(Strong) circular external difference families (which we denote as CEDFs and SCEDFs) can be used to construct nonmalleable threshold schemes. They are a variation of (strong) external difference families, which have been extensively studied in recent years. We provide a variety of constructions for CEDFs based on graceful labellings ($\alpha$-valuations) of lexicographic products $C_n \boldsymbol{\cdot} K_{\ell}^c$, where $C_n$ denotes a cycle of length $n$. SCEDFs having more than two subsets do not exist.
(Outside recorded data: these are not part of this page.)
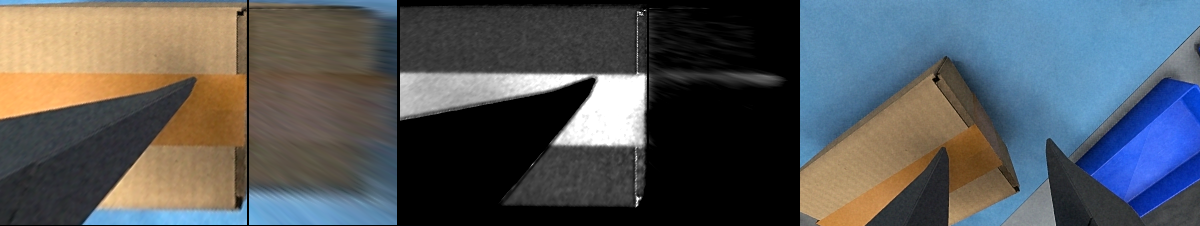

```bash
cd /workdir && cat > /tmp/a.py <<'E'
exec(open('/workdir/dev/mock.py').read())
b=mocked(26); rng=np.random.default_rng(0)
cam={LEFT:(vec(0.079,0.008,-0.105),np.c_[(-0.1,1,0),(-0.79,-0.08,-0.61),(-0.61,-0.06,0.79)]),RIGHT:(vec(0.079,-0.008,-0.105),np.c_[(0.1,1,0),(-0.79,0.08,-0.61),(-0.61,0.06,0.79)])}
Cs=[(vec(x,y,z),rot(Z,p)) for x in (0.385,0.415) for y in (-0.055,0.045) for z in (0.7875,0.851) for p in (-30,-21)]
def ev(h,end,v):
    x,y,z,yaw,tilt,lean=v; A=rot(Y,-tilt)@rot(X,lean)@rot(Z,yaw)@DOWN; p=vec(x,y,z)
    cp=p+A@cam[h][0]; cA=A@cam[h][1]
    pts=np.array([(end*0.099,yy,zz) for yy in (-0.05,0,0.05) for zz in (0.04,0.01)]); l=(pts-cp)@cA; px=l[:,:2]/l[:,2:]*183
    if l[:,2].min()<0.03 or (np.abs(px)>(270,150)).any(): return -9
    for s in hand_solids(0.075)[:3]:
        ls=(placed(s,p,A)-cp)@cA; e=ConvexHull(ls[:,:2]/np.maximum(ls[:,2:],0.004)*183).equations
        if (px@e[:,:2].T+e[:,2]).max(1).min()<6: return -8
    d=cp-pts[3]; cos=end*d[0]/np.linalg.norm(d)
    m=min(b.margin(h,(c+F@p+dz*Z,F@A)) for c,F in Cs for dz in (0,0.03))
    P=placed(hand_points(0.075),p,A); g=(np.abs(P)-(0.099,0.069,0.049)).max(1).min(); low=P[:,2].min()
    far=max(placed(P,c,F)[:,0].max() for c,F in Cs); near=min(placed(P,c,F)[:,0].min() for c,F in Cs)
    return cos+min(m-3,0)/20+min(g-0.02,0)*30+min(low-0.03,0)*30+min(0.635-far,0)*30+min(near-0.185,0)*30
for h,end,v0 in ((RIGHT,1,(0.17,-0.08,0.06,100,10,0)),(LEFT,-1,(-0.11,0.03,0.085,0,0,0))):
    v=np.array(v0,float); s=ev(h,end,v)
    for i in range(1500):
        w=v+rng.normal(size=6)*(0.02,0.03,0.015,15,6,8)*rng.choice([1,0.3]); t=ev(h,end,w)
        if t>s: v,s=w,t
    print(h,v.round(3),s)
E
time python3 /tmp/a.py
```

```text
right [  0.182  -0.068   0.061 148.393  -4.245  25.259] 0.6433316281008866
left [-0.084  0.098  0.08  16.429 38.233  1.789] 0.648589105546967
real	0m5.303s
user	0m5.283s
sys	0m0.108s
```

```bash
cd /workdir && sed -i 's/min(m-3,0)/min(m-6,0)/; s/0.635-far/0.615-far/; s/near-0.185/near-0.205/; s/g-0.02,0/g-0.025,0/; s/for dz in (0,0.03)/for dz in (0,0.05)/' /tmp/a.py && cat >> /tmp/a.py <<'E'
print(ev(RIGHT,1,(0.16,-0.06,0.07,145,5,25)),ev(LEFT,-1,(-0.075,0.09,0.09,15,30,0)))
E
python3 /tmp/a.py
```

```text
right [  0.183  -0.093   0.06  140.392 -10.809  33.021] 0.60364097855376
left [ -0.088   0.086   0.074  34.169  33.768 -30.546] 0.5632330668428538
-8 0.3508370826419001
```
However, we can construct close approximations (more specifically, certain types of circular algebraic manipulation detection (AMD) codes) using the theory of cyclotomic numbers in finite fields.

翻译：（强）循环外部差族（记为CEDF和SCEDF）可用于构造不可窜改门限方案。作为近年来被广泛研究的（强）外部差族的变体，本文基于优美标号（$\alpha$-赋值）理论，为字典序乘积图$C_n \boldsymbol{\cdot} K_{\ell}^c$（其中$C_n$表示长度为$n$的圈）提供了CEDF的多种构造方法。当子集数量超过两个时，SCEDF并不存在。然而，利用有限域中的分圆数理论，我们可以构造其近似形式（更具体地说，是特定类型的循环代数操纵检测（AMD）码）。